Mari Mäkiranta & Flowing Waters collective Of Soil and Water

Sep

05

Fri

12:00 – 17:00

7–10°C

clear sky

5. – 28.9.2025, Hippolyte Studio

“I feel the cool water and the river’s current through my rubber boots. I bend down, immerse my hand in the water, lift up a sample bottle. Against the light the water looks yellowish. Nothing organic seems to move in it. Can water die? In what ways can we relate to dead water, when the activity of bacteria and microbes is an essential part of the forces that sustain life and keep us alive? What would happen if we understood the soil and water as our companions? Would the ethical, economic, and political privileges and primacy of human actors then be called into question?“

(Kittilä, 13 July 2021, excerpt from Mäkiranta’s research diary)

Mari Mäkiranta and the Flowing Waters collective’s exhibition explores the impact of mining on the riverine environments of the North. At its centre are performative photographic and video works, as well as soil and water samples collected from the areas of the Kittilä gold mine and the Kevitsa metal mine, to which the exhibition title also refers. The mines discharge their wastewater through pipelines into several rivers; the works in Of Soil and Water draw attention to the concern that even small concentrations of chemicals can be toxic to aquatic ecosystems. Finnish mining legislation does not define precise threshold values for the concentrations of wastewater released by mines, which enables their discharge almost without restriction into rivers inhabited by mussels, fish, and other living beings.

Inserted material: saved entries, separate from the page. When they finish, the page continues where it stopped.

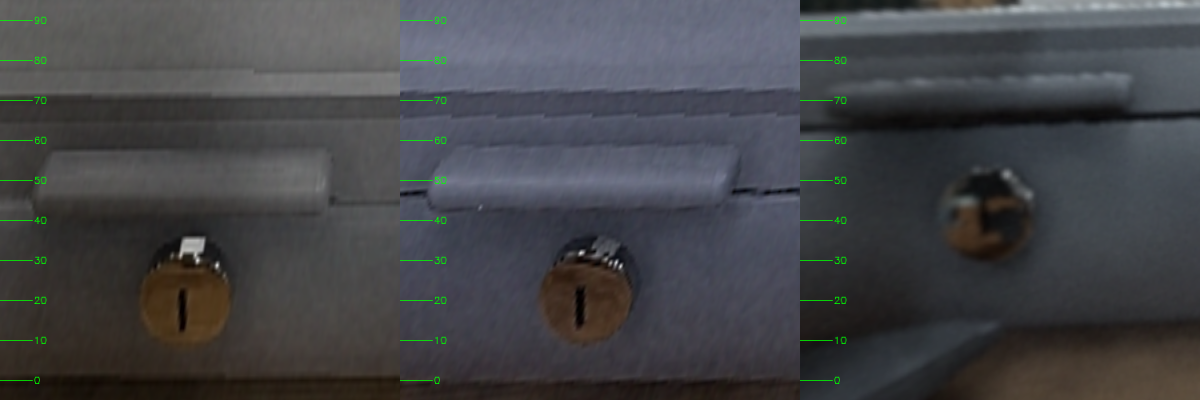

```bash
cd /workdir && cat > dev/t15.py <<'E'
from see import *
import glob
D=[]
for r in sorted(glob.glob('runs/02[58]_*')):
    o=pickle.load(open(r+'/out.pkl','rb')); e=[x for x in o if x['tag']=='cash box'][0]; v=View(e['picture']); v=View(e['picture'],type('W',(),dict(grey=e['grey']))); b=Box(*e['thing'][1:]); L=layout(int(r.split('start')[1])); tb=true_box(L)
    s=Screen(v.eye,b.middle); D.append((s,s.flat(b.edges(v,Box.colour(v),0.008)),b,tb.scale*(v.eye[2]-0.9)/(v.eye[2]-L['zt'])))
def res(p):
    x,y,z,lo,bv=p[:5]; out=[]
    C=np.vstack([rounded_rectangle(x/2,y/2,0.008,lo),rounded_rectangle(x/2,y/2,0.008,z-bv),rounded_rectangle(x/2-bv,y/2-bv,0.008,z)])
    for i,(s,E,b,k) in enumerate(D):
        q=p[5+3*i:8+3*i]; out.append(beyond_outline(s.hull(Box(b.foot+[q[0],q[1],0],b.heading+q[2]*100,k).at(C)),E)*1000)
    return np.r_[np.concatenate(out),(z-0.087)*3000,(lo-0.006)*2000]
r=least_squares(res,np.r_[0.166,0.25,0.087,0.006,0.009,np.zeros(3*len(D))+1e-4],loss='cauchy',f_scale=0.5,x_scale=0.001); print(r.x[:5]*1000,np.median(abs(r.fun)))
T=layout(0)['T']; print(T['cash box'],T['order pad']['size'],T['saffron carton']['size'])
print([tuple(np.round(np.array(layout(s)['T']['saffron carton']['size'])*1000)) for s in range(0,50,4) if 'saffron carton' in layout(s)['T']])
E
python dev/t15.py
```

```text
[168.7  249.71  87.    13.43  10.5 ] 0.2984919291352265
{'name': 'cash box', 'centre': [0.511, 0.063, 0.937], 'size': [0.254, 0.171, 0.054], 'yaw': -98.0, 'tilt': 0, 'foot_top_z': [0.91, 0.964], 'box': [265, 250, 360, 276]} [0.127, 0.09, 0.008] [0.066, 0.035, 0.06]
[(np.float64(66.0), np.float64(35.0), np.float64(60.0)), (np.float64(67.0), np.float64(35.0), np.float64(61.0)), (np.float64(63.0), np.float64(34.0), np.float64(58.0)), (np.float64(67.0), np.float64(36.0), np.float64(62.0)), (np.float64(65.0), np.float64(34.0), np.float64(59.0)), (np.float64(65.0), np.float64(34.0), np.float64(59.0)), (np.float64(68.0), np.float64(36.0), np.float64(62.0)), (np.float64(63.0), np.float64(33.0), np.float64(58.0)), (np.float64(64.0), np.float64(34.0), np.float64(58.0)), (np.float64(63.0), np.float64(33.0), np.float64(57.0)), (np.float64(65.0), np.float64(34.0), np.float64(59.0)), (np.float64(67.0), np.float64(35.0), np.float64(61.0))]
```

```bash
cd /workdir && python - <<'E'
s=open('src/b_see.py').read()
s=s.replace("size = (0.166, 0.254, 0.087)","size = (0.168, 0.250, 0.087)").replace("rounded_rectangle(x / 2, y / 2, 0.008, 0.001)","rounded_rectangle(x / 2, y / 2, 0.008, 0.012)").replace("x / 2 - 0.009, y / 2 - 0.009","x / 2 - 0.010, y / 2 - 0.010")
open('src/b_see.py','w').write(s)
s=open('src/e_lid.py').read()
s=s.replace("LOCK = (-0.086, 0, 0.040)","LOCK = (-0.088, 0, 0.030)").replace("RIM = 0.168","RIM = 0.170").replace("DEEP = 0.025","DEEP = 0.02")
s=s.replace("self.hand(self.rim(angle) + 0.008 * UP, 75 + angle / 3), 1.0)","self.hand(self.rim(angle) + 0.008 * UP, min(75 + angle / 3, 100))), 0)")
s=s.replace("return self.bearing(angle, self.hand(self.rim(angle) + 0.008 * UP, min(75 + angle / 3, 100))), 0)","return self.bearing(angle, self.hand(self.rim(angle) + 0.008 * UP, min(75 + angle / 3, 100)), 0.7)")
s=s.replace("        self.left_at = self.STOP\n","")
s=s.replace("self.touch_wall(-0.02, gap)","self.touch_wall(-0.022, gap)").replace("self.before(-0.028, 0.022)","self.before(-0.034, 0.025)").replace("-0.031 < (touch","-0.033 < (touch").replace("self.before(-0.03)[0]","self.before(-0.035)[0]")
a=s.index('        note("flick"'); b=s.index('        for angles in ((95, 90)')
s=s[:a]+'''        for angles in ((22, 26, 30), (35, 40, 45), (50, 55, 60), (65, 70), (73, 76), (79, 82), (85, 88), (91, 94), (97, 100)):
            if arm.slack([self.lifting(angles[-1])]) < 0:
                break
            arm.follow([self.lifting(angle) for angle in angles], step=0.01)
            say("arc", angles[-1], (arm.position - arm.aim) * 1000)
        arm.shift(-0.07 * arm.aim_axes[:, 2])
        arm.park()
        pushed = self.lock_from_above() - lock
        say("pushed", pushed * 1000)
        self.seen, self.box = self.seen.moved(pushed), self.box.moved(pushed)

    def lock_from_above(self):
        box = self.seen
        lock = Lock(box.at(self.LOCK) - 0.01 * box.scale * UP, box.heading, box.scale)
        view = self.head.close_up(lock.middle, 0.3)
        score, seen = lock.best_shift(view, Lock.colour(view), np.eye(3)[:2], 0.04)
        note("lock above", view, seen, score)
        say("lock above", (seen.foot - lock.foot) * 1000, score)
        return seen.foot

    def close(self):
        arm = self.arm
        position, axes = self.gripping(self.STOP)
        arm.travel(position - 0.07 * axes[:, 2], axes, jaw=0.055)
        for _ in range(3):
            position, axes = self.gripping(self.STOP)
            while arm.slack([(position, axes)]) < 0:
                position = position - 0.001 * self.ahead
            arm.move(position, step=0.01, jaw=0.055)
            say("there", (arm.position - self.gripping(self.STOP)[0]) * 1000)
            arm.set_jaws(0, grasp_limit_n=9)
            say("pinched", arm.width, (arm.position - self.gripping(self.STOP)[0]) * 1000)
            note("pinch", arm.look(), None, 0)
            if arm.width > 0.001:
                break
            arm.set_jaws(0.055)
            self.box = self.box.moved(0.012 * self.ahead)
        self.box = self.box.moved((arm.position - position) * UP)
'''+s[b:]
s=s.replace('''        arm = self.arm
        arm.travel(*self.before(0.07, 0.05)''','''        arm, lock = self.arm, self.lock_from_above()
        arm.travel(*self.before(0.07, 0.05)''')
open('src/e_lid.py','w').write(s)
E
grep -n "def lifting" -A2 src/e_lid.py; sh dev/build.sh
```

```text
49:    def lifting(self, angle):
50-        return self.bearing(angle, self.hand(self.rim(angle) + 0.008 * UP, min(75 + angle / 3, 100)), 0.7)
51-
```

The video works on display combine the collective’s sampling rituals and walking performances, in which the effects of mining on nature become tangibly visible. The Kevitsa nickel-copper mine is located just over 30 kilometres north of Sodankylä, right on the boundary of a Natura 2000 area. The video work Orange Dust illustrates how pollutants from the mine spread beyond its fences into this protected area. In turn, the Kittilä gold mine channels its wastewater via a discharge pipeline into Loukinen, a tributary of the protected Ounasjoki River. The performance seen in A Twenty-Five Kilometre Walk took place on top of the discharge pipeline road, which had been constructed in nature without official permission. Through the performance, members of the collective opposed environmental destruction and expressed compassion towards nature.

Flowing Waters collective’s practice is situated within the tradition of activist art, which, in their case, means quietly attuning to nature. The exhibition makes visible the invisible yet ever-present threats, such as toxic concentrations in water and waste dust drifting in the air. Alongside the artworks, the exhibition also includes the research publication Orange Dust (2025), addressing art activism and northern nature, and written in collaboration with sociologist Vesa Puuronen.

Of Soil and Water invites reflection on what might happen if we abandoned the appropriation and exploitation of nature. Could our technological–economic relationship to nature be transformed into one of encounter and responsibility? Would we allow nature to care for us—and would we know how to care for it?

Mari Mäkiranta (b. 1975, Oulu) is an artist-researcher based in Northern Finland and the director of Edges of Artivism—Art, Activism and Gendered Violence (2021–2026), a project funded by the Kone Foundation. Her work is characterised by an activist and collective approach, positioned between moving image and photography and performance. Mäkiranta holds a Doctorate in Fine Arts and is Adjunct Professor in Visual Culture Studies. She works as Associate Professor at the Faculty of Art and Design at the University of Lapland. The works in the exhibition Of Soil and Water have been made in collaboration with the Flowing Waters collective, which includes Mäkiranta herself, a sociologist, a hydrobiologist, and local experts by experience.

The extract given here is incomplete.